Thursday, June 20, 2013

Major Publishers vs. Book Cover Design

Which is more important for the success of a new book — the prestige of being released by a major publisher, or a book cover that accurately reflects the title, content, and spirit of the book?

I am not sure which is the right answer, but is not just a rhetorical question. It is something authors have to decide — because for all the things that publishers do well, they are clueless when it comes to book covers. 

I know about this from my own experience. My first book was the defining work in an emerging computer field, but it appeared in stores in the plain-white, random-shape, scrawled cover you see above. I was never entirely proud to say, “Yes, that’s my name on the cover.” The cover design offered no hint of the book’s subject, style, or approach. And it is hardly the worst example you could find.
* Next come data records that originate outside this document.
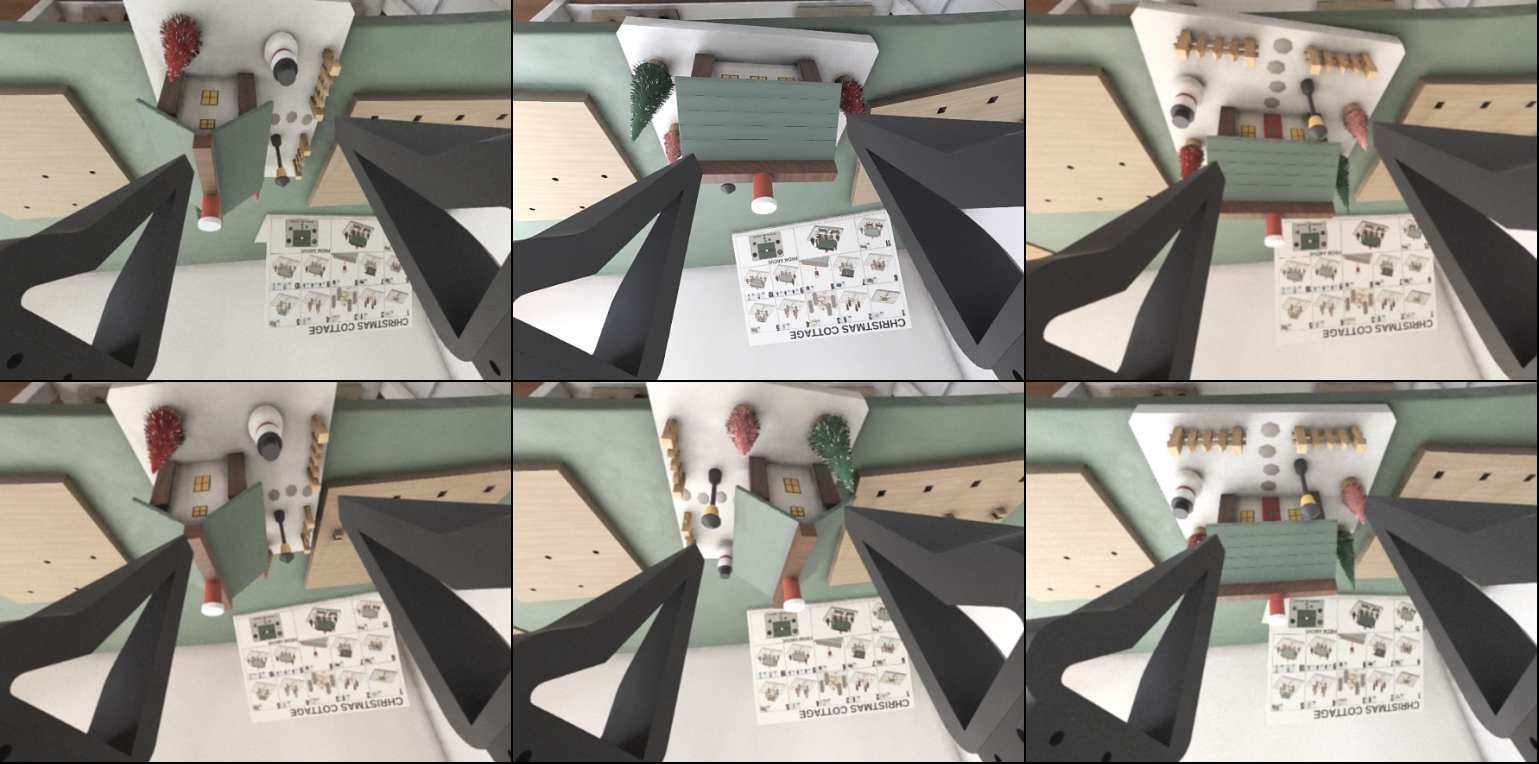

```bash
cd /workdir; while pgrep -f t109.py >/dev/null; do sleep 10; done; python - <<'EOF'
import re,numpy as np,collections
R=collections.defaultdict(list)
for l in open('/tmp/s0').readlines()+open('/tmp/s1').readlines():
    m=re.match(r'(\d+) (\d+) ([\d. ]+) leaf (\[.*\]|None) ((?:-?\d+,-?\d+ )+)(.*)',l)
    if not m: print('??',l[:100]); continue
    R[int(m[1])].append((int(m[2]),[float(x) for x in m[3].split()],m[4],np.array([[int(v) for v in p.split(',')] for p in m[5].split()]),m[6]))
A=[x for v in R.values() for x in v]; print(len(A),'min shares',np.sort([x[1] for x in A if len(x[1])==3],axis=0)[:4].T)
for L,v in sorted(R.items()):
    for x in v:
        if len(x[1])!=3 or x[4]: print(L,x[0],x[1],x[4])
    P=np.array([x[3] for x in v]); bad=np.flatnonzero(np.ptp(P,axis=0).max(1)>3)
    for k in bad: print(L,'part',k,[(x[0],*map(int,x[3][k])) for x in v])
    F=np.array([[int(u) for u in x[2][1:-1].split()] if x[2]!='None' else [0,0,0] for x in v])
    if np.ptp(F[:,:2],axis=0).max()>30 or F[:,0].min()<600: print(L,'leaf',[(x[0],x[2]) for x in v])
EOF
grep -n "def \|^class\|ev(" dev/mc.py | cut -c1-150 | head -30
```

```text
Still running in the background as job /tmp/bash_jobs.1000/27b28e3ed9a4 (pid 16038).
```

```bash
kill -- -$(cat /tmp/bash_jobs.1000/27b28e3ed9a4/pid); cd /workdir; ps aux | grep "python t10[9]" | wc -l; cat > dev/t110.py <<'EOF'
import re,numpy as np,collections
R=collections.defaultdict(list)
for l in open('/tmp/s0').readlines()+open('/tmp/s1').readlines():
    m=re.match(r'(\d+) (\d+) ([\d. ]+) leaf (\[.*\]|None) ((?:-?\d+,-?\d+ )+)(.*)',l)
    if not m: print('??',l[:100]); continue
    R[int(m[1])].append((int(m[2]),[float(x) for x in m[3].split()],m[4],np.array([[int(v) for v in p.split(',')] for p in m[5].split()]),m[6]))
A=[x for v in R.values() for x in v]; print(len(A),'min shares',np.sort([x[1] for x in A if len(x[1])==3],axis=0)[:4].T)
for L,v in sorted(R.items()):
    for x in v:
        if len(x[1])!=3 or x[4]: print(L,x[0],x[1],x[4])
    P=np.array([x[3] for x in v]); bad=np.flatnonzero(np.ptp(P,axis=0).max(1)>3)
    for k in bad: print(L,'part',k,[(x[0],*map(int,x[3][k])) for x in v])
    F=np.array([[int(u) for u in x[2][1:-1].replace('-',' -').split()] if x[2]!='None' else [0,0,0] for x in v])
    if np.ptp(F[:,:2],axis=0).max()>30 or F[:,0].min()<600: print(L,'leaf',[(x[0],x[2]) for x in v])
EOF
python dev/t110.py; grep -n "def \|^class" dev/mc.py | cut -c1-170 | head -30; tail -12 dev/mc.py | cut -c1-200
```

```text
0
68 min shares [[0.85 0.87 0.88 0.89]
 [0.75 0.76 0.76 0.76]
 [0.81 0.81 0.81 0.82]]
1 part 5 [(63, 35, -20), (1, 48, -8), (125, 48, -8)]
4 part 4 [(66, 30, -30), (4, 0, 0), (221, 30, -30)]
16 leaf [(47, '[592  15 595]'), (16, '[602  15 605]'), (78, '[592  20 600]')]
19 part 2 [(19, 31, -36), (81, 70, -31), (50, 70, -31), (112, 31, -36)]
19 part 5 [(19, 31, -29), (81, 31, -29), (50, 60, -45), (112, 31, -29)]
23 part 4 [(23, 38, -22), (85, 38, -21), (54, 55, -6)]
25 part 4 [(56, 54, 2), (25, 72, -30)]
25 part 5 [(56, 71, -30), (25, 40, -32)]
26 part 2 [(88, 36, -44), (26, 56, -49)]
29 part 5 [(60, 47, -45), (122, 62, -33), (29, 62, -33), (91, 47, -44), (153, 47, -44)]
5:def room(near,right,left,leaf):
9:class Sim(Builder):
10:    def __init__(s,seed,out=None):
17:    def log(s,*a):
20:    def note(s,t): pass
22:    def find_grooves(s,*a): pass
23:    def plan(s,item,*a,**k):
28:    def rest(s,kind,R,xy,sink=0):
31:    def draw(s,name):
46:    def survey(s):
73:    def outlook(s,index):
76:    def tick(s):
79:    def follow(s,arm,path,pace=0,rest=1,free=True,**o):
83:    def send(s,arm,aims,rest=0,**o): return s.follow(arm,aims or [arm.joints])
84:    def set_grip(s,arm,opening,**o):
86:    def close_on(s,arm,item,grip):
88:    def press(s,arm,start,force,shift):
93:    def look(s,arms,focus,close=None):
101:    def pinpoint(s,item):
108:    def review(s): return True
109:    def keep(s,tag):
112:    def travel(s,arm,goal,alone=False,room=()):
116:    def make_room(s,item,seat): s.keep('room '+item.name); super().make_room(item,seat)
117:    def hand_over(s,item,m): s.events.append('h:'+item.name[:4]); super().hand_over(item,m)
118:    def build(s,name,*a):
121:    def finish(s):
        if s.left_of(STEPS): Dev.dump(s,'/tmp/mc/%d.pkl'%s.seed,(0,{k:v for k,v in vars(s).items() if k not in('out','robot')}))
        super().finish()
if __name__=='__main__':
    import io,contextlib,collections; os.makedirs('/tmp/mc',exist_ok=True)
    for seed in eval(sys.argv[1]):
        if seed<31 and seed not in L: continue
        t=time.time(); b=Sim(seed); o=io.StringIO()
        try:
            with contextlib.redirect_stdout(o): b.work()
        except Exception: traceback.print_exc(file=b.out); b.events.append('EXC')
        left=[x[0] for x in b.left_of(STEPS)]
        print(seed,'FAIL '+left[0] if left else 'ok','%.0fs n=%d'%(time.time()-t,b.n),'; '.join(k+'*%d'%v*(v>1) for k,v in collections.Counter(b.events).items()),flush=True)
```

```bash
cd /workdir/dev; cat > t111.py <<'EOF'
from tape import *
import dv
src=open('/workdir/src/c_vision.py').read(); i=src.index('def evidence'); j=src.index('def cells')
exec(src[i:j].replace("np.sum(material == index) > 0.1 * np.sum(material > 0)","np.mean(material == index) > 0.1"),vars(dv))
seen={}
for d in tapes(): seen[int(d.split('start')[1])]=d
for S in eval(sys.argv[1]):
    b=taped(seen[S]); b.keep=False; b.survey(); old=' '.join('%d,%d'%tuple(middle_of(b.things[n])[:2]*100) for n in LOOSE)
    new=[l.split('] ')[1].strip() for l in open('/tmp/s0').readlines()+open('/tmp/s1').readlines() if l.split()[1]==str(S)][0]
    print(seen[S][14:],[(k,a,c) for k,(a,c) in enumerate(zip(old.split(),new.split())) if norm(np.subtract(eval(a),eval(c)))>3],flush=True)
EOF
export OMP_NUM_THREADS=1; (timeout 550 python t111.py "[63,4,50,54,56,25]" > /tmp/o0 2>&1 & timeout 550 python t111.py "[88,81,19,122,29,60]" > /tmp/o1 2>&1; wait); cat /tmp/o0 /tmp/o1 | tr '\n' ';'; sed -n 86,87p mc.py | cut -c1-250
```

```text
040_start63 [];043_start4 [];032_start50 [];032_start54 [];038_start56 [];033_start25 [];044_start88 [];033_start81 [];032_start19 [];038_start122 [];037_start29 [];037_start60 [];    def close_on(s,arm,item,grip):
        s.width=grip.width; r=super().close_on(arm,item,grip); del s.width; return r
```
We have all had occasion to cringe or laugh out loud at major-publisher book covers. Images often clash with the book or the author — a nostalgic design for an author known for cutting-edge ideas, or a painting of ducks selected for the cover of a book about mammals. Covers are designed quickly, with so little review that author names are sometimes misspelled, and words omitted from titles.

I make a big point of this because this year, there is a new trend of self-publishing among celebrity authors, and some of them have cited worries over book cover design as one of the reasons not to sign with a major publisher. Celebrity authors especially have reason to worry that their book covers will embarrass them. They may have invested years of careful effort in their public images, and it would hurt to have that undercut by a book cover thrown together in an afternoon by a designer who may not have been told who the author is or what the book is about. That could be reason enough for a celebrity not to seek out a book deal.

There have been a few big self-published celebrity books this year, and as they succeed, more will follow. There are indications that this is a trend that the major publishers have started to worry about. Will the major publishers lose control of the celebrity book segment? That would be a seismic shift in the book business — celebrity books are at the heart of the major-publisher business model — yet the stage is set for that to happen next.